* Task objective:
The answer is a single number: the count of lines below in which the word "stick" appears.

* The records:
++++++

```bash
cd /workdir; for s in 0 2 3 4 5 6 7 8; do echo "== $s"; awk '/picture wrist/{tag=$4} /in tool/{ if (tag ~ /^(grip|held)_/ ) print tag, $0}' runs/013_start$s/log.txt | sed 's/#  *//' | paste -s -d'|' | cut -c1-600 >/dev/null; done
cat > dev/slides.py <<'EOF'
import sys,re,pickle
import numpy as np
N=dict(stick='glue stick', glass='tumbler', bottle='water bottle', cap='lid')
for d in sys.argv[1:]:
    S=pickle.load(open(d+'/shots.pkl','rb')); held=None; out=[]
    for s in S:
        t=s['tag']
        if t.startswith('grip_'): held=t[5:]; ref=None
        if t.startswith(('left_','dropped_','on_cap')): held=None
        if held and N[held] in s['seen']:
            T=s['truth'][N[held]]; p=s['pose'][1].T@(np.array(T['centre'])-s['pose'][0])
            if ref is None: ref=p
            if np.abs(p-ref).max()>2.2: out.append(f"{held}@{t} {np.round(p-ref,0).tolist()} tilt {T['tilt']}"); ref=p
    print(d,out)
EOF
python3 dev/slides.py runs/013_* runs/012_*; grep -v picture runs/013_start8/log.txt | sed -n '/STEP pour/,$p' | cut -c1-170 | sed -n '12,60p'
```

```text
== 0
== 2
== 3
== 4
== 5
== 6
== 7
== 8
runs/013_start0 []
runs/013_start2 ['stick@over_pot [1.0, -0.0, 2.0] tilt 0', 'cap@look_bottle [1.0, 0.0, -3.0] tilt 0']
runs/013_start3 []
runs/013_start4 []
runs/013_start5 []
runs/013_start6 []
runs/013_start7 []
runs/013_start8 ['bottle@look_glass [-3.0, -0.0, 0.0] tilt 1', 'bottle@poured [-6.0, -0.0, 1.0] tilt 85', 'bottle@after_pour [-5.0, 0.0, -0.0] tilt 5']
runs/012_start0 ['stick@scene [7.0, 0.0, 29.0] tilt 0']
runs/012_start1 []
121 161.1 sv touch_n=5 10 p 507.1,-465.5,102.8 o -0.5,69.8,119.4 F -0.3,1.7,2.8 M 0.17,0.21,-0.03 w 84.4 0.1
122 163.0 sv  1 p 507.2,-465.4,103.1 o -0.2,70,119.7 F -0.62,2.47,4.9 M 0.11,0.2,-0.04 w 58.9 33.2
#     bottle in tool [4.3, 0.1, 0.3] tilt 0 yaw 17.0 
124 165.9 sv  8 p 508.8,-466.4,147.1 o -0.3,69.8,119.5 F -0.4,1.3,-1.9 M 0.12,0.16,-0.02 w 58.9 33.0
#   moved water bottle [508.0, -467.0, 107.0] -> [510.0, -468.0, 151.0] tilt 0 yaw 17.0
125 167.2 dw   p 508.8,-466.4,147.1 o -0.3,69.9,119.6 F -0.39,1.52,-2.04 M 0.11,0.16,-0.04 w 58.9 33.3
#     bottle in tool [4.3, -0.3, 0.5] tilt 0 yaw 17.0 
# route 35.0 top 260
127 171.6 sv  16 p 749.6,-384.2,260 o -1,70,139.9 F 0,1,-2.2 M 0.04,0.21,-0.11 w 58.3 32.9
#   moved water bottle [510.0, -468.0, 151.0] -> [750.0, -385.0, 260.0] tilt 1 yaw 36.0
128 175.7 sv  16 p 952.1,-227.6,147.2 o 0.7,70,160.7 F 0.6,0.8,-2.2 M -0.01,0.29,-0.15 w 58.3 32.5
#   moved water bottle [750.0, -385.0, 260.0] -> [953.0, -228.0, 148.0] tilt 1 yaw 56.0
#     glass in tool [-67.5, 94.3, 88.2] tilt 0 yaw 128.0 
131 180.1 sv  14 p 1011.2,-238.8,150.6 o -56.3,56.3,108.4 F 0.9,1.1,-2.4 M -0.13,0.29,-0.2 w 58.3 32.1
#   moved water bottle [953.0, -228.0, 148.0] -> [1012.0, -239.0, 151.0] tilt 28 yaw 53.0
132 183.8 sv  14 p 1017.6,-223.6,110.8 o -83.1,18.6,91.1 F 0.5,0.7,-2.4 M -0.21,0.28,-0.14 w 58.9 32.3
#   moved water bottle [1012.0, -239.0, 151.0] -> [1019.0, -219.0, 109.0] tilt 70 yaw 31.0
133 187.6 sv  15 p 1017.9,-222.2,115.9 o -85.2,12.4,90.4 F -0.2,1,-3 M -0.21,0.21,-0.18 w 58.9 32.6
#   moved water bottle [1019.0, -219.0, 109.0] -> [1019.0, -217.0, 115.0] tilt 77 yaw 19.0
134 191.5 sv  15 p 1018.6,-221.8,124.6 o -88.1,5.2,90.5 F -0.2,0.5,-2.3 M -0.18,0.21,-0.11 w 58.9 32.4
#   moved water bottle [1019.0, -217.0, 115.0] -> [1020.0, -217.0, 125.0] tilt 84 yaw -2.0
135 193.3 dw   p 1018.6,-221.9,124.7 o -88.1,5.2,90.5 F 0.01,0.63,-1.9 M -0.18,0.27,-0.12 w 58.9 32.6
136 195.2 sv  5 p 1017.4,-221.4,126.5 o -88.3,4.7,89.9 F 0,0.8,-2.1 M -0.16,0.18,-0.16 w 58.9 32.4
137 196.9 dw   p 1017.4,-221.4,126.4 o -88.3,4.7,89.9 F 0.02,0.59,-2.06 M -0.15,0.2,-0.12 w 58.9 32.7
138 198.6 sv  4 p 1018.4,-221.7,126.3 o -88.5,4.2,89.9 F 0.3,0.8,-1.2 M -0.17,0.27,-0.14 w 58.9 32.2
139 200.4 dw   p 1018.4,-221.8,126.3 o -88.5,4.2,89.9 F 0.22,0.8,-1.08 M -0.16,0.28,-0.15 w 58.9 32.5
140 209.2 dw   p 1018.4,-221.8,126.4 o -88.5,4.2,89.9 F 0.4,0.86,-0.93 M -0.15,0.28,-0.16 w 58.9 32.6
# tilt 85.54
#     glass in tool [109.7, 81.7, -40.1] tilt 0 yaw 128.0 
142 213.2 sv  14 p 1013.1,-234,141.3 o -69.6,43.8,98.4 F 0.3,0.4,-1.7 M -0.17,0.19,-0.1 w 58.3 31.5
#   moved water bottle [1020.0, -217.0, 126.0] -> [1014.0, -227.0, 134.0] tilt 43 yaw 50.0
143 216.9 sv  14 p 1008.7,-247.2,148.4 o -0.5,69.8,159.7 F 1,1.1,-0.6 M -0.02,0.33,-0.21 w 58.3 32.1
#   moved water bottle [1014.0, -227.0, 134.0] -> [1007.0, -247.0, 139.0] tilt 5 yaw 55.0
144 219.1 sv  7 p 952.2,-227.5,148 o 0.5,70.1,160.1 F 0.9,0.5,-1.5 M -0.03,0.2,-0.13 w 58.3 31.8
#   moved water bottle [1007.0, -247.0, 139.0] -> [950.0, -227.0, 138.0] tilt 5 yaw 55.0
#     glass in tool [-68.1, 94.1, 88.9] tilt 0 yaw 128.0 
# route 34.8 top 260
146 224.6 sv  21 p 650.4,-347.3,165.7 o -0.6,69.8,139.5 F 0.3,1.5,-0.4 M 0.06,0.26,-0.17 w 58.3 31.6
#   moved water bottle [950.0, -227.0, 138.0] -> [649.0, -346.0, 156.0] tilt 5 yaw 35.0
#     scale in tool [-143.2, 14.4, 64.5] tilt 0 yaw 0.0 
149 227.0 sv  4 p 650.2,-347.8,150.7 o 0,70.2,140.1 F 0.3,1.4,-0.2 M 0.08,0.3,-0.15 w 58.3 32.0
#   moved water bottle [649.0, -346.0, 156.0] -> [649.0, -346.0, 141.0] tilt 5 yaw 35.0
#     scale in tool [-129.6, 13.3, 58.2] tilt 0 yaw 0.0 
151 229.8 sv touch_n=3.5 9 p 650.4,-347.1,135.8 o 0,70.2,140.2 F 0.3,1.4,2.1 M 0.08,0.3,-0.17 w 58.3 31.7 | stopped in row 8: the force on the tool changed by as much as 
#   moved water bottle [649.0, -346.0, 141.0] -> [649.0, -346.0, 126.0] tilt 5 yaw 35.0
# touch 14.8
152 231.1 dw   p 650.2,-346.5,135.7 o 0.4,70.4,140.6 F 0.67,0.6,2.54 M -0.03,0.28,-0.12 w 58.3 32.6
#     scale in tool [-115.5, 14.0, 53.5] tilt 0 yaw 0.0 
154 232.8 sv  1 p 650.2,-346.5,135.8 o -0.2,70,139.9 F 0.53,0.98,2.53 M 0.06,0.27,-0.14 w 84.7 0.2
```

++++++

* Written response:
3